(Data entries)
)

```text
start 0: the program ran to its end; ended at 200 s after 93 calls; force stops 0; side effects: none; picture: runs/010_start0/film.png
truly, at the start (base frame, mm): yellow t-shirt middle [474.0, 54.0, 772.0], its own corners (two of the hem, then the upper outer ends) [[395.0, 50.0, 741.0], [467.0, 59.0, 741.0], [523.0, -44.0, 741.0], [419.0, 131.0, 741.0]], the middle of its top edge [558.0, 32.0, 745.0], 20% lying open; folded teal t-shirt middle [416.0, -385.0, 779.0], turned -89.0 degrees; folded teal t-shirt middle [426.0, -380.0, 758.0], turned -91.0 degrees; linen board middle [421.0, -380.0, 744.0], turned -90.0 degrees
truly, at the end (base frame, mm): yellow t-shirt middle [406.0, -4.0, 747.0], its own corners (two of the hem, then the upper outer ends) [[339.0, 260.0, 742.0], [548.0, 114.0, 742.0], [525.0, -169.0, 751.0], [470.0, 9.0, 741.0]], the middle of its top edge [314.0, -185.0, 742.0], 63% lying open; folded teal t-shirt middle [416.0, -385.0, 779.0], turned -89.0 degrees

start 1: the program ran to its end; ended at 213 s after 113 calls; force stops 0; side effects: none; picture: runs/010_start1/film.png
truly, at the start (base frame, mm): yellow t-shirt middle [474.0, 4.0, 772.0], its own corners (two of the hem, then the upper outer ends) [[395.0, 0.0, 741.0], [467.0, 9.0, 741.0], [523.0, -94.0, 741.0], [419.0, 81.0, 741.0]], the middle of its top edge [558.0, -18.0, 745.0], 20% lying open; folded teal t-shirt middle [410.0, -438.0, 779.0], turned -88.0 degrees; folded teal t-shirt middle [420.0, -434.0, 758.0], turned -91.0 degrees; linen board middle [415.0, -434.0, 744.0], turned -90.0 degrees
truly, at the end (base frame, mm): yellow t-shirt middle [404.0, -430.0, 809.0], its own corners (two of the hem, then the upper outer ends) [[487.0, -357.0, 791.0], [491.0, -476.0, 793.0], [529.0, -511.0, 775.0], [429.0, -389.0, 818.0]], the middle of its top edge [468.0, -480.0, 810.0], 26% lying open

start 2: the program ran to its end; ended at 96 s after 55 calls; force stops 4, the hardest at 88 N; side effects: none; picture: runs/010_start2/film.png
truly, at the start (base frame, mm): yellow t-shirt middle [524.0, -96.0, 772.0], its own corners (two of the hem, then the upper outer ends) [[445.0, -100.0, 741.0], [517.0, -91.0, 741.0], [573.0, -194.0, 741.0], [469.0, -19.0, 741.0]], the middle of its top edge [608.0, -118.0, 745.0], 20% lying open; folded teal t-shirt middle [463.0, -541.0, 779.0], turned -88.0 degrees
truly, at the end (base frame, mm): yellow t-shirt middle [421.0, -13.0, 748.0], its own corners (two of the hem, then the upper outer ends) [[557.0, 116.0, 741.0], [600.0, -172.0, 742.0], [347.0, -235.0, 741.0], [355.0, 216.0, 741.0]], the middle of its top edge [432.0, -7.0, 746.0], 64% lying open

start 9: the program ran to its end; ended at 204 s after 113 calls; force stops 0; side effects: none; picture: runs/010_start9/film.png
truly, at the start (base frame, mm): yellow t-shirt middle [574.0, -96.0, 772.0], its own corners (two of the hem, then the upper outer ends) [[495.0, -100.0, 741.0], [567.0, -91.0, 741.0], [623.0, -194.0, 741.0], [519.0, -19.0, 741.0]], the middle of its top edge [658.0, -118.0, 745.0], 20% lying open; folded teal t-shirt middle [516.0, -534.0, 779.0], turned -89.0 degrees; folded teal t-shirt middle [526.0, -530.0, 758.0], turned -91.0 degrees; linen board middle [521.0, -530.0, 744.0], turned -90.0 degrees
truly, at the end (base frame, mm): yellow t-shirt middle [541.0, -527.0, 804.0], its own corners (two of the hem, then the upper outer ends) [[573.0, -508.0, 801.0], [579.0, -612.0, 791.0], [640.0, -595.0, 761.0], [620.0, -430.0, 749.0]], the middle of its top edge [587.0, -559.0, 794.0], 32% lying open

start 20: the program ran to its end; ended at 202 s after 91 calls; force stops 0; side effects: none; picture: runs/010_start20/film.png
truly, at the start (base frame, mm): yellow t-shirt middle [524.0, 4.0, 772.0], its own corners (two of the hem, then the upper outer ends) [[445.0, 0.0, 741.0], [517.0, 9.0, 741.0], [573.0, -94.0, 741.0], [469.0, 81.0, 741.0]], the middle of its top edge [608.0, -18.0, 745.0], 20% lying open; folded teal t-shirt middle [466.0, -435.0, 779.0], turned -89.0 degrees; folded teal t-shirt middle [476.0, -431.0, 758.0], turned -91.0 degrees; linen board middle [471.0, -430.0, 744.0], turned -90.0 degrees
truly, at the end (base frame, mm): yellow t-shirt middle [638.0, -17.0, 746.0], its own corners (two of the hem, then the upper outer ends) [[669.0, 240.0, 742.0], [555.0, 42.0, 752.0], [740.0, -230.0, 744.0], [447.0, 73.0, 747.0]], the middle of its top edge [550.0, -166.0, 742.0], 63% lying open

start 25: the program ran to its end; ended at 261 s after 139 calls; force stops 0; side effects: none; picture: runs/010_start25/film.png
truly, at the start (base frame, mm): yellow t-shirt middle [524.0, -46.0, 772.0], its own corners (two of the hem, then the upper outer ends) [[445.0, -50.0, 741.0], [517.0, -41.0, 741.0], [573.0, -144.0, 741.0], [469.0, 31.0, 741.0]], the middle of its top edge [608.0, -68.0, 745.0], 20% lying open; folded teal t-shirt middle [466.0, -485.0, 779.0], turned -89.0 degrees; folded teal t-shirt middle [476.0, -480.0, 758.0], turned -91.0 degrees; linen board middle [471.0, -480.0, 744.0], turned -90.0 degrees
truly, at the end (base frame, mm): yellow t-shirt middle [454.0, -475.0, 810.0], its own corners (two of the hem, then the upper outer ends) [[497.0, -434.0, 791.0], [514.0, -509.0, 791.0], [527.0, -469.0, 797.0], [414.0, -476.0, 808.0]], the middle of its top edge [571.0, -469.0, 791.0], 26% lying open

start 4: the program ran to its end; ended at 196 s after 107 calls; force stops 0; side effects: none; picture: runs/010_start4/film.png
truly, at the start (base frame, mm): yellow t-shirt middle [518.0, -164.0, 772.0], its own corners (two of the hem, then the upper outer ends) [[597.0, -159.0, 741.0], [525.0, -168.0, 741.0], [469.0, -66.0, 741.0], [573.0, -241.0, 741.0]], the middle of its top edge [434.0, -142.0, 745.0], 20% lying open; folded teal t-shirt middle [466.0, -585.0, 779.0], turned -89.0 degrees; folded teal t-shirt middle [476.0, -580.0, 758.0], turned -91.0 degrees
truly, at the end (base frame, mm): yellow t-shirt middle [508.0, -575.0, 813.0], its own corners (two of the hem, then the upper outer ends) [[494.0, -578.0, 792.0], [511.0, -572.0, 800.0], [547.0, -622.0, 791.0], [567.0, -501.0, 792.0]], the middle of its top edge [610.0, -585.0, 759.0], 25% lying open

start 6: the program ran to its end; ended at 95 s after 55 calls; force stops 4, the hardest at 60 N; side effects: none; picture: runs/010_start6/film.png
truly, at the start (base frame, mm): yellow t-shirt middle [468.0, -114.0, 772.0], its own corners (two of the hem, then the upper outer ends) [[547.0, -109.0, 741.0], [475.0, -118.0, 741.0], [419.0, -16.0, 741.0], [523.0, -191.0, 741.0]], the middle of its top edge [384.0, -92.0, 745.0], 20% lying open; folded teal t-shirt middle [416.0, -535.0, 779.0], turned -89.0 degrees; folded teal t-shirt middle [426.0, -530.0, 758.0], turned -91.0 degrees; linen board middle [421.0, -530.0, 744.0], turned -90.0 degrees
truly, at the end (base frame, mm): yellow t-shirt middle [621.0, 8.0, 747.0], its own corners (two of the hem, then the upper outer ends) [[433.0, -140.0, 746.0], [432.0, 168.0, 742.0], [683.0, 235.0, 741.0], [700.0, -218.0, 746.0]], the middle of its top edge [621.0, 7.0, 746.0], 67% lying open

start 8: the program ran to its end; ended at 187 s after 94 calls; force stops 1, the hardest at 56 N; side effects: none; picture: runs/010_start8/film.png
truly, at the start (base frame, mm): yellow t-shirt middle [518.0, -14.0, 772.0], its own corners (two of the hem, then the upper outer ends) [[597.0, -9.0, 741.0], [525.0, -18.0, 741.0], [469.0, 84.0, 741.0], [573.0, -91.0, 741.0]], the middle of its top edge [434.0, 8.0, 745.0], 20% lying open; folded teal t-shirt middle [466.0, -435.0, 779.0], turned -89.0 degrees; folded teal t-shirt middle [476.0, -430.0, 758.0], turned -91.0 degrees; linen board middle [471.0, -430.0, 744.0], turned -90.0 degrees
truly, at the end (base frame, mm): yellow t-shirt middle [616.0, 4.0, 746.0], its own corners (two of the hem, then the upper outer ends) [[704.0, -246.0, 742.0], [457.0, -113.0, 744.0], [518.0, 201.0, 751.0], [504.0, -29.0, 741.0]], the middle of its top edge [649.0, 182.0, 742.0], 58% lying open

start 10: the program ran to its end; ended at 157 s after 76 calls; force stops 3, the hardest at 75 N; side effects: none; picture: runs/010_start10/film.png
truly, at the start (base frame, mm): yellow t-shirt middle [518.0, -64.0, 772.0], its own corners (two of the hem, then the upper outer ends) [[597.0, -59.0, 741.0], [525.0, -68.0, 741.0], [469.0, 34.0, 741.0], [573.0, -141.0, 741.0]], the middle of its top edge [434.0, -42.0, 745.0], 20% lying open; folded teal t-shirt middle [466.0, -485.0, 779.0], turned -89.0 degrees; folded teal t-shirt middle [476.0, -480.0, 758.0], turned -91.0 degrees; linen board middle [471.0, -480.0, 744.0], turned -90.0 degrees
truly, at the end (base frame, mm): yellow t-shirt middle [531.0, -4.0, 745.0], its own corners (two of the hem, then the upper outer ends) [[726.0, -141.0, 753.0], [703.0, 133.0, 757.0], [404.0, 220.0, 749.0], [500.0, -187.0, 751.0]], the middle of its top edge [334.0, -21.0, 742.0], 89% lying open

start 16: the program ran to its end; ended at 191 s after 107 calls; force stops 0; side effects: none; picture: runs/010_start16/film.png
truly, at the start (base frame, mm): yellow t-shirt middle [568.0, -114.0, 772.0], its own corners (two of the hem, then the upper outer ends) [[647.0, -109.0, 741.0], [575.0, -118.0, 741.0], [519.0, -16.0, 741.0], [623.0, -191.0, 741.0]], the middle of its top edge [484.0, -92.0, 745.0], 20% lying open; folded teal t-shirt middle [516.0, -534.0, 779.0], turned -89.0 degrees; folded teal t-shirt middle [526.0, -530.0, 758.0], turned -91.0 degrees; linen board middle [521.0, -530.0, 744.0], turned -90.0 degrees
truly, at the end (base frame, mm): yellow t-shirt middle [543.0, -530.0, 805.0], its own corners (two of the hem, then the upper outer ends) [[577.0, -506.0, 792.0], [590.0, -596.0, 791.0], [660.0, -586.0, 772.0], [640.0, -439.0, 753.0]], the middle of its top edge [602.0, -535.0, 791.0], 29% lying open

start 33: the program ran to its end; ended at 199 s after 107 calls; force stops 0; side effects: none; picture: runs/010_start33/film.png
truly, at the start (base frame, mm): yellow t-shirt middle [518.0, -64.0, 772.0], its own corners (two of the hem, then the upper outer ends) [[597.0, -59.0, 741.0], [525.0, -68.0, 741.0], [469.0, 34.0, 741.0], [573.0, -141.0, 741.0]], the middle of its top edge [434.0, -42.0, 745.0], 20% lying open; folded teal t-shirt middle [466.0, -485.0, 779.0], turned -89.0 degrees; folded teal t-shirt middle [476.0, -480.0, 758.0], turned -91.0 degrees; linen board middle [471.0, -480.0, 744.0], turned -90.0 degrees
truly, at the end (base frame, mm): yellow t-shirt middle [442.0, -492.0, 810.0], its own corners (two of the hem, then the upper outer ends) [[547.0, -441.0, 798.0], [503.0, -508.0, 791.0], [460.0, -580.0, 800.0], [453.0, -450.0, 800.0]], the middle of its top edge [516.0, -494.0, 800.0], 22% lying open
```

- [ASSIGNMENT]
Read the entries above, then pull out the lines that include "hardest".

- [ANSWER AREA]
start 2: the program ran to its end; ended at 96 s after 55 calls; force stops 4, the hardest at 88 N; side effects: none; picture: runs/010_start2/film.png
start 6: the program ran to its end; ended at 95 s after 55 calls; force stops 4, the hardest at 60 N; side effects: none; picture: runs/010_start6/film.png
start 8: the program ran to its end; ended at 187 s after 94 calls; force stops 1, the hardest at 56 N; side effects: none; picture: runs/010_start8/film.png
start 10: the program ran to its end; ended at 157 s after 76 calls; force stops 3, the hardest at 75 N; side effects: none; picture: runs/010_start10/film.png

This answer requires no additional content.